Her brother frowned deeply. “What is it you
do, sister?”

“Healer Cronin needed an assistant,” she
replied then gave him a point-blank stare. “Pray do not venture your opinion of
what I am about, Alden. Instead, Lord Seyzon will need blood. Will you see to
finding donors for him?”

Alden clenched his jaw. “Well, of course, I
will, sister,” he snapped. “What else do I have to do with my bloody time?”
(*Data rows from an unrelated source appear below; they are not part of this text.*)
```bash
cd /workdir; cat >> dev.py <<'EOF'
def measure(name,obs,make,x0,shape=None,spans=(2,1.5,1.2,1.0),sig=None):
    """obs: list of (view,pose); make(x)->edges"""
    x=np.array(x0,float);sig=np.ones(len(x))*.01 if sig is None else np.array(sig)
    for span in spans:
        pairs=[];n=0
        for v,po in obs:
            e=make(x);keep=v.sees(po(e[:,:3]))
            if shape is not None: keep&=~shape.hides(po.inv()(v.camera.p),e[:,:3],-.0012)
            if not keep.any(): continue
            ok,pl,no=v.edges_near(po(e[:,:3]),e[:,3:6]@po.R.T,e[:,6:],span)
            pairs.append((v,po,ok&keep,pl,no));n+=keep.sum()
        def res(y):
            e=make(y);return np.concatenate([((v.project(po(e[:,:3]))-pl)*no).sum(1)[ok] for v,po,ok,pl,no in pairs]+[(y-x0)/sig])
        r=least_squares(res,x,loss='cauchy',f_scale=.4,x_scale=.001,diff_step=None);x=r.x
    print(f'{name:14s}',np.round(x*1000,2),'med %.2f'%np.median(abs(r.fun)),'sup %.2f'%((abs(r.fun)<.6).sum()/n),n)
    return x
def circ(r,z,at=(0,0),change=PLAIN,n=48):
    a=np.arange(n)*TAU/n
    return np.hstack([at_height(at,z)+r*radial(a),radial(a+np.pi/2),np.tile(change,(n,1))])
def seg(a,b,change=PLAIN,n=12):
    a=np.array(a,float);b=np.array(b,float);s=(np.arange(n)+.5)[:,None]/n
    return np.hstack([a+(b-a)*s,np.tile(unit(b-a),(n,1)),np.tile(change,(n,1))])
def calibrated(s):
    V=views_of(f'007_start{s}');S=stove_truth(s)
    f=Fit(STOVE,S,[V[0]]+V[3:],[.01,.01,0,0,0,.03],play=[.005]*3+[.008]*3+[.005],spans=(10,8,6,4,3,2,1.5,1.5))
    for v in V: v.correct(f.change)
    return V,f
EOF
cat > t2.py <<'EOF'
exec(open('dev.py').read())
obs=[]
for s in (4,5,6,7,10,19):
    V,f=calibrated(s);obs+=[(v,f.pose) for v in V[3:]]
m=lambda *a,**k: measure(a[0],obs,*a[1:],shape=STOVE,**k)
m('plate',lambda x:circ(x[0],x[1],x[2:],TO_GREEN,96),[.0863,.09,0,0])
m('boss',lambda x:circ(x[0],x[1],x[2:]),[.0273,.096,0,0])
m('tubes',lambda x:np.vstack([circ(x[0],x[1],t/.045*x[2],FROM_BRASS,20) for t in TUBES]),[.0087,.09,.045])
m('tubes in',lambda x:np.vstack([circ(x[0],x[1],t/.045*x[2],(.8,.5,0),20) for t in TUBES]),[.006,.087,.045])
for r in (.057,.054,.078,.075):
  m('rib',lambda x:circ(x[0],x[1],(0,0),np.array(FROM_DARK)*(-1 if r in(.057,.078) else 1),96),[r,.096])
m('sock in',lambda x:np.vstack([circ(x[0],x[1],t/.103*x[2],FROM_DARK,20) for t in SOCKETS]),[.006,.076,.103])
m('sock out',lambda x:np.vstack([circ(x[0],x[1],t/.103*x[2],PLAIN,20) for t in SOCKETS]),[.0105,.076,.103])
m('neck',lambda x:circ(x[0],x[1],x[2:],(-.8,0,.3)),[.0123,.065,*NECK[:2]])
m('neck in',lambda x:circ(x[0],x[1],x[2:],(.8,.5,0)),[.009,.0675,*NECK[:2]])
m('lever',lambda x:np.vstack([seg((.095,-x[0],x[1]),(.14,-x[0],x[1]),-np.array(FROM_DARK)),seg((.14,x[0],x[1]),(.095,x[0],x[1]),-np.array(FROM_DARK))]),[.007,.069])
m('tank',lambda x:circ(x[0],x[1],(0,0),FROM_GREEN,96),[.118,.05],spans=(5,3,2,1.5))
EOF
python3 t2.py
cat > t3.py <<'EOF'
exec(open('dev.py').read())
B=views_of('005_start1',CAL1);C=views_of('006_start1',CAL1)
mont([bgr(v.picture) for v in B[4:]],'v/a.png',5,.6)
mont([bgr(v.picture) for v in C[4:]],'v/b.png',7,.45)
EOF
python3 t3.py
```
She watched him pivot on his heel and
disappear. She sighed.

“He loves you,” the healer observed.

“Aye, I know he does but he can be very
irritating,” she stated. “He thinks me ten years old still and not a woman
grown.”

“Such is the manner of older brothers.”

“By two whole minutes,” she complained.

The healer smiled. “The elder just the
same, milady.” He lifted Seyzon’s lacerated spleen from beneath the warrior’s
left ribcage and laid it in a stainless-steel basin. He packed the wound with
gauze then reached for the suturing material.

“How long will his recovery take?” she
asked.

“Four to six weeks,” he replied. “He can’t
be moved for at least a day or two. I pray he does not contract an infection
but considering I cleaned mud from the wound, I am not optimistic.”

“He will live,” she said. Her gaze was on
the slow rise and fall of the warrior’s wide chest beneath a set of broad,
heavily muscled shoulders. She had an overwhelming urge to run her fingers
through the crisp hair that covered his pectorals then tapered into a wide band
that ran past his deeply indented navel and under the sheet draped over his
lower body. She wondered if he was naked beneath the covering.

“Your
sight
, milady?” the healer
inquired, glancing up at her.

“Aye,” she said.

Jana had been born with a caul and
according to the midwife who had delivered her, the
sight
. Not every
unbidden vision came to past but enough of them did to gain her a revered
reputation among the inhabitants of Riverglade. She had foreseen the deaths of
her parents, the suicide of a favorite uncle, the war that descended upon them
with brutal purpose.

And she had seen Lord Seyzon Montyne fall
to a Selwyn blade moments before he ran his own through his attacker’s heart. Dressing
quickly, she had flown down the stairs and through the bailey, mustering
warriors as she ran, ordering a wagon be hitched and her horse saddled. Despite
the frantic shouts of those following her, she had outdistanced the men in her
headlong rush to reach the fallen warrior. Her heart racing, fear turning her
body ice-cold, she had found him right where her vision had shown her and she’d
all but tumbled from her mount in her rush to get to him.